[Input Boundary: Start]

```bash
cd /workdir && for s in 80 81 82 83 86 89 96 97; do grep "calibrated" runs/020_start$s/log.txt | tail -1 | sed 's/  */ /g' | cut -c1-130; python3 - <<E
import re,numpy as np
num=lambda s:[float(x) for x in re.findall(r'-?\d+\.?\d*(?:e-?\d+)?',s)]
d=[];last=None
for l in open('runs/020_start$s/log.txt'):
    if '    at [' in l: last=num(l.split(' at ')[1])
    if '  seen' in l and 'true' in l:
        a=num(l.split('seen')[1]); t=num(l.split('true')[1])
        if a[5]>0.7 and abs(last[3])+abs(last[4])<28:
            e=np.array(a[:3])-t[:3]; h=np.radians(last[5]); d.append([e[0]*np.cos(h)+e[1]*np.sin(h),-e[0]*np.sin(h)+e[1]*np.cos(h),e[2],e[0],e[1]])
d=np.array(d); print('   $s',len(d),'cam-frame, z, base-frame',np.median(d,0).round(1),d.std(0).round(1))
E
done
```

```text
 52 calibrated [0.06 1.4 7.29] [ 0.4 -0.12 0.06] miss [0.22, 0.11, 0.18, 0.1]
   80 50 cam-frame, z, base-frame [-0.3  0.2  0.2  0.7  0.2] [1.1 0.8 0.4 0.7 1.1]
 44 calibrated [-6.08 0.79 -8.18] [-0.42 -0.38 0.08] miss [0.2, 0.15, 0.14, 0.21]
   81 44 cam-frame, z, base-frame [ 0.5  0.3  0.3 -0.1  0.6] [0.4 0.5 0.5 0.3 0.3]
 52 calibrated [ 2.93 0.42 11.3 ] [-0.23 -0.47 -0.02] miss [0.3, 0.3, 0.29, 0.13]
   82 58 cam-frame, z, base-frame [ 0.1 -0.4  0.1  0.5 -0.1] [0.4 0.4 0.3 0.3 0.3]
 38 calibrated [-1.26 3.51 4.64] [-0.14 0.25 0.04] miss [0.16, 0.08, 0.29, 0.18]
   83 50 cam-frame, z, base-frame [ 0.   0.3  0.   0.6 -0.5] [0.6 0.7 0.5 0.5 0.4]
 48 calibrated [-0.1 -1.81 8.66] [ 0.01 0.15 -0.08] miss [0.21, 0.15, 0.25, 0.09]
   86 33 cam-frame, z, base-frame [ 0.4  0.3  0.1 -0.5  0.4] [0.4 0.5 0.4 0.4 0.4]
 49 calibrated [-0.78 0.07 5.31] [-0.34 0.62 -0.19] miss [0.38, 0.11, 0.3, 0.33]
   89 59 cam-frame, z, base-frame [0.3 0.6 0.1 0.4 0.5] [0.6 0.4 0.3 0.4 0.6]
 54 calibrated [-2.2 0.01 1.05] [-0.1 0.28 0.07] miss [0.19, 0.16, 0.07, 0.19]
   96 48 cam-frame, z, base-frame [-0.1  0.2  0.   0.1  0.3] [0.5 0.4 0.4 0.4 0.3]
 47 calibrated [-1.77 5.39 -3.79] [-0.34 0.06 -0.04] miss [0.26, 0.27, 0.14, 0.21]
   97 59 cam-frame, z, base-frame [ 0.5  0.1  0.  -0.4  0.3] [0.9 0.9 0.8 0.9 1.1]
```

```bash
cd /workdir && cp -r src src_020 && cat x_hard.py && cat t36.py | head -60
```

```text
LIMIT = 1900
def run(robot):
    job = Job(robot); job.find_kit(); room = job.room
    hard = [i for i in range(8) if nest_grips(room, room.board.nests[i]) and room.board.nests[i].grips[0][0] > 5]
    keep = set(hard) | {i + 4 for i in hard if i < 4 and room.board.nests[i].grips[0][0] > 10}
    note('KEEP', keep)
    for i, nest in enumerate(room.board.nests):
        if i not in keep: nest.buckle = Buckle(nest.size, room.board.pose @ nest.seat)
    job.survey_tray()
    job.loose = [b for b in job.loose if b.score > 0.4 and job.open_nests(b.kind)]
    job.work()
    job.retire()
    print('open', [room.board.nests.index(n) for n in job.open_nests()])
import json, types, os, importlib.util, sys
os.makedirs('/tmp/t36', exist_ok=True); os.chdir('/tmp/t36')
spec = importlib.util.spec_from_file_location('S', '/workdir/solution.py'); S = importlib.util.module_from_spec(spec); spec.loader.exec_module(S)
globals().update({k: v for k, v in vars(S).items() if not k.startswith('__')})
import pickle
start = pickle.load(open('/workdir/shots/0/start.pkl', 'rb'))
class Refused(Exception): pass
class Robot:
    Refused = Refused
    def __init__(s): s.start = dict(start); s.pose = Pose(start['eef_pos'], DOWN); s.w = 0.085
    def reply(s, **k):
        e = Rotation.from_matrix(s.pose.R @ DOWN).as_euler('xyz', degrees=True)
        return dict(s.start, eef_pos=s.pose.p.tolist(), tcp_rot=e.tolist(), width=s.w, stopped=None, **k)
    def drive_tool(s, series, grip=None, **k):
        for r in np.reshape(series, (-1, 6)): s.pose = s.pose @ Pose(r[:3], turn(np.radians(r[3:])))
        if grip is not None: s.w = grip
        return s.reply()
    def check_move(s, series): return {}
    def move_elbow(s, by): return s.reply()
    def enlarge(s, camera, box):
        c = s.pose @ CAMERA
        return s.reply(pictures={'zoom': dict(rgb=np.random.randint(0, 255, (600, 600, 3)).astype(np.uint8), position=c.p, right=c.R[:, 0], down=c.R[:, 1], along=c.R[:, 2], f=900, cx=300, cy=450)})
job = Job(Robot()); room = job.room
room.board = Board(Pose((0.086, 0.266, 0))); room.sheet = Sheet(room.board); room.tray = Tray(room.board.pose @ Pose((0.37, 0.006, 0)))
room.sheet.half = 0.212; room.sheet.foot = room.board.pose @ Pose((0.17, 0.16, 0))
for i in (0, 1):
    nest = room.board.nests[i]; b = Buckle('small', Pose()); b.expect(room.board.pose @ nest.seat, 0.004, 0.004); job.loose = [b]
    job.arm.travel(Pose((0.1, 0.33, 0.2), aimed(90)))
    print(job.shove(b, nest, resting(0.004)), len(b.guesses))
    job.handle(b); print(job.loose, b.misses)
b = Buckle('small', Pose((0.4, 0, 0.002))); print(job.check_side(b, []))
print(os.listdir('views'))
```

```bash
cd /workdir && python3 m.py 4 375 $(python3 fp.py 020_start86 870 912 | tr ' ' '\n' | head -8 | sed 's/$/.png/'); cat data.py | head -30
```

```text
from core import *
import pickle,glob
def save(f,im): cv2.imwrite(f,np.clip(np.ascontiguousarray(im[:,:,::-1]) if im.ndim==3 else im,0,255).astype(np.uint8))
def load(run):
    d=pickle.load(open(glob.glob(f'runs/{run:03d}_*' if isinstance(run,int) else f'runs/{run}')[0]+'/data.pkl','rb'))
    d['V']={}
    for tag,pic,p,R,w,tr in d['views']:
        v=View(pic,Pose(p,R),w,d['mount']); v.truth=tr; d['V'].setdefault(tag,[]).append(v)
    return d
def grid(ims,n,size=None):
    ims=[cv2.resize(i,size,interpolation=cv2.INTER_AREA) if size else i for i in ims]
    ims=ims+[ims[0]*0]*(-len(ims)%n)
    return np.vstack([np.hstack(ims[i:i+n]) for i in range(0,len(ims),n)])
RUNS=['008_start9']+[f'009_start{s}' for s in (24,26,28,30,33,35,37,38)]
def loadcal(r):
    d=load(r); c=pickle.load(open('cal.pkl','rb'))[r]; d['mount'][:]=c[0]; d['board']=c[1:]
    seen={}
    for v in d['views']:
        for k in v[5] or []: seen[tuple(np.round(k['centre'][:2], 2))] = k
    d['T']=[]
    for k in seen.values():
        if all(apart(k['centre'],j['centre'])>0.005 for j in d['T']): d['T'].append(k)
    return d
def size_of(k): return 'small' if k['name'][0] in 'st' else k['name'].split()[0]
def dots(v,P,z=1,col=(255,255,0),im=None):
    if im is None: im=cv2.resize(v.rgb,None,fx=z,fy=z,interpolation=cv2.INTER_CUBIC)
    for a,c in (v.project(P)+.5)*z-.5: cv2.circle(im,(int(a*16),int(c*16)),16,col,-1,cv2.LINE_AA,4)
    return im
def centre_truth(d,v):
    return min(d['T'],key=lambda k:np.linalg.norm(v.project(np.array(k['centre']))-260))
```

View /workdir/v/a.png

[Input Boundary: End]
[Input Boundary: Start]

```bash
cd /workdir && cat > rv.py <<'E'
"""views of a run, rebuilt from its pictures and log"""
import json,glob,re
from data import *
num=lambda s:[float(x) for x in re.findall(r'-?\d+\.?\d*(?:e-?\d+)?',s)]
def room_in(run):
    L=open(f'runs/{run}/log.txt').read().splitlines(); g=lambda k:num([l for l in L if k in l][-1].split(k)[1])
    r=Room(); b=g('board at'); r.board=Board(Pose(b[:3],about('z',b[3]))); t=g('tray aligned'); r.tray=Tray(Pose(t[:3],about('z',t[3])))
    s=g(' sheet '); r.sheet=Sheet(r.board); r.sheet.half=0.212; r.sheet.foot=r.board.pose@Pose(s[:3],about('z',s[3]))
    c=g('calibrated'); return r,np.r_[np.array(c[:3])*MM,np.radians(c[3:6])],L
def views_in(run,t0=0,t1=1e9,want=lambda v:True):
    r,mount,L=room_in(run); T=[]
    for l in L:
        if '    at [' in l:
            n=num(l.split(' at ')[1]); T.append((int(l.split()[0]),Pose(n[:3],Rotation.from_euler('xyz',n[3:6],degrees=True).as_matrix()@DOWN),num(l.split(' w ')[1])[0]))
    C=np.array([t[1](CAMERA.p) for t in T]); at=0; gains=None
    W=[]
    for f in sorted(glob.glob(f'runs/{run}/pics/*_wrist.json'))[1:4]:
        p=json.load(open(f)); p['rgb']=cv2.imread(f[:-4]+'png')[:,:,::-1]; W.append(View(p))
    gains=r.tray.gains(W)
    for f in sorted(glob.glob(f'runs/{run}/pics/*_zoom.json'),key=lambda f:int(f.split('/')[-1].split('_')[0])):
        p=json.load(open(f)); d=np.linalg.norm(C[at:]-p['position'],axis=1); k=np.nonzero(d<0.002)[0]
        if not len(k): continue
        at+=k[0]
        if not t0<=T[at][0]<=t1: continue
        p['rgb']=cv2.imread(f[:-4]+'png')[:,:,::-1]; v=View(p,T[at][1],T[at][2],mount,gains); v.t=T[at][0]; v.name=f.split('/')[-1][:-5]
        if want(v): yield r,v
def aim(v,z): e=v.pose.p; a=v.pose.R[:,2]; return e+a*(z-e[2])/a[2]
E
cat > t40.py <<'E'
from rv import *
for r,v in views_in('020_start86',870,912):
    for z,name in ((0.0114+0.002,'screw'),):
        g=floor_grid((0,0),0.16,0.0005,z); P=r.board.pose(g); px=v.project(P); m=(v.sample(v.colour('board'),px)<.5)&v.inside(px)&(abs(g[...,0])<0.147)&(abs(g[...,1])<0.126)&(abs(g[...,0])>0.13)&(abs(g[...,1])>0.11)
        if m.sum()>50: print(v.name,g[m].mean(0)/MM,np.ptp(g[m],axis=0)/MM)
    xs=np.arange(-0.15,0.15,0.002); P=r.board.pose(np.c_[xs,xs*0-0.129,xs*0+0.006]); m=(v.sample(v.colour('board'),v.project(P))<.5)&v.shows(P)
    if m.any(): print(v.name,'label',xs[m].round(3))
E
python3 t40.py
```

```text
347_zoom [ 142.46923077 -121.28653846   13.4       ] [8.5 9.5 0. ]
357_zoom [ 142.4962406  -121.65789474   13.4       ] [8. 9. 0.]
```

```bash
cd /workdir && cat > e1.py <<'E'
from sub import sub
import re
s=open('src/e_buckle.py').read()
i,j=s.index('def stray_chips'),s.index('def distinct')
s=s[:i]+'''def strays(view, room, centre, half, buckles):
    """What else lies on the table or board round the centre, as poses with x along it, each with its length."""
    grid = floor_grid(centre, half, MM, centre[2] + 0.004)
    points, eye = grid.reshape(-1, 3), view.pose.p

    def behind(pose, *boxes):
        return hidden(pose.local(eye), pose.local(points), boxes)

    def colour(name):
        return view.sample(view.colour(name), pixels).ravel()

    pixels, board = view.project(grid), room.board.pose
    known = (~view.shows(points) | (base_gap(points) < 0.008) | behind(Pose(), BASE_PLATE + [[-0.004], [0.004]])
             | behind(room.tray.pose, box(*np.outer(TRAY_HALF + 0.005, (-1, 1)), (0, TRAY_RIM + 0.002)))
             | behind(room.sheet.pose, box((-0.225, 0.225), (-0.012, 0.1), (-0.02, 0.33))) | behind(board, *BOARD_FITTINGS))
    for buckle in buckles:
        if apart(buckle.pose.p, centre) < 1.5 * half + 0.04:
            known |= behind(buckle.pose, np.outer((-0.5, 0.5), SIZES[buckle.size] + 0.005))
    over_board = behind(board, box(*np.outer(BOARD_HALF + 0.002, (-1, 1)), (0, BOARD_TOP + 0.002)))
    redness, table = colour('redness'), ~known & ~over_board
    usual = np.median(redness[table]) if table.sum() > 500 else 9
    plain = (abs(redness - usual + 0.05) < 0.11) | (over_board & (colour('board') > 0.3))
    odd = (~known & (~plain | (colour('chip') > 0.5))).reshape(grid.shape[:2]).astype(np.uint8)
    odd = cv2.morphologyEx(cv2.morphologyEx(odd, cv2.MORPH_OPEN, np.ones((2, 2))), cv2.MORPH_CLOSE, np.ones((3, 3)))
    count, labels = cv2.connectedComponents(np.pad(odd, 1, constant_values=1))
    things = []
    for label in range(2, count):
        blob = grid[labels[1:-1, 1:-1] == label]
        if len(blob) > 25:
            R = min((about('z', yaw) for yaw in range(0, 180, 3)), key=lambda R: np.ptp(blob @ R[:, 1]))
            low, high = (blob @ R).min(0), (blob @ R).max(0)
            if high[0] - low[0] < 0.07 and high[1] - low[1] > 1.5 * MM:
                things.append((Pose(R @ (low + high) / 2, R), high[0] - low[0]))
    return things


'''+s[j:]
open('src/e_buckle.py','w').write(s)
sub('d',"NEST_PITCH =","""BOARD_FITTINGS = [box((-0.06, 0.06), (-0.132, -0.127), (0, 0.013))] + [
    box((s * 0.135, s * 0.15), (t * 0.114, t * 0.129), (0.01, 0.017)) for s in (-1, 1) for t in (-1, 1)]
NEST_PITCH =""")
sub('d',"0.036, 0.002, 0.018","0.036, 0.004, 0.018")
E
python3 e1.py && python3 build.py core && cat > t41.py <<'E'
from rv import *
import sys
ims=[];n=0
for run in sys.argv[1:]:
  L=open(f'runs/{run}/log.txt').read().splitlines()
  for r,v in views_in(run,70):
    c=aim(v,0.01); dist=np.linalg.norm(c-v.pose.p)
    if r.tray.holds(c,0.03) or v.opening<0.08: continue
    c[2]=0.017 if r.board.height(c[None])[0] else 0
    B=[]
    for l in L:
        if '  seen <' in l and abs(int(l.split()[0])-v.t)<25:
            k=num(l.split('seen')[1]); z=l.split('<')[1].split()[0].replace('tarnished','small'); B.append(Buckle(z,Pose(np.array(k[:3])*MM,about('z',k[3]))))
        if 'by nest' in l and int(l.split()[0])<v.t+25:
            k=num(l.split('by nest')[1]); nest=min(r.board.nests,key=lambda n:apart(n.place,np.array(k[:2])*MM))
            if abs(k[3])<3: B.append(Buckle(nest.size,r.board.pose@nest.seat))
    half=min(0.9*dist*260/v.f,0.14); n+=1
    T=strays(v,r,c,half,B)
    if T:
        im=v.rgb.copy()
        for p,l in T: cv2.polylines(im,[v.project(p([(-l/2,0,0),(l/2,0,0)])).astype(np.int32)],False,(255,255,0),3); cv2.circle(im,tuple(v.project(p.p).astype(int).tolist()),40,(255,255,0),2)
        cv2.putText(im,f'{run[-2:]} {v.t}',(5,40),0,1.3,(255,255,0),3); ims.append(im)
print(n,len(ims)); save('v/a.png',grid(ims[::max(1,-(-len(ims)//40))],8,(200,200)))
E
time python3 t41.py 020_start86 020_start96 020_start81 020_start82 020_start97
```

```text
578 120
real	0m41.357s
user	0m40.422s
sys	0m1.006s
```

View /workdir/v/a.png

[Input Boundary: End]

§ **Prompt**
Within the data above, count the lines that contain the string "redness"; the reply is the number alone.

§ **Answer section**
3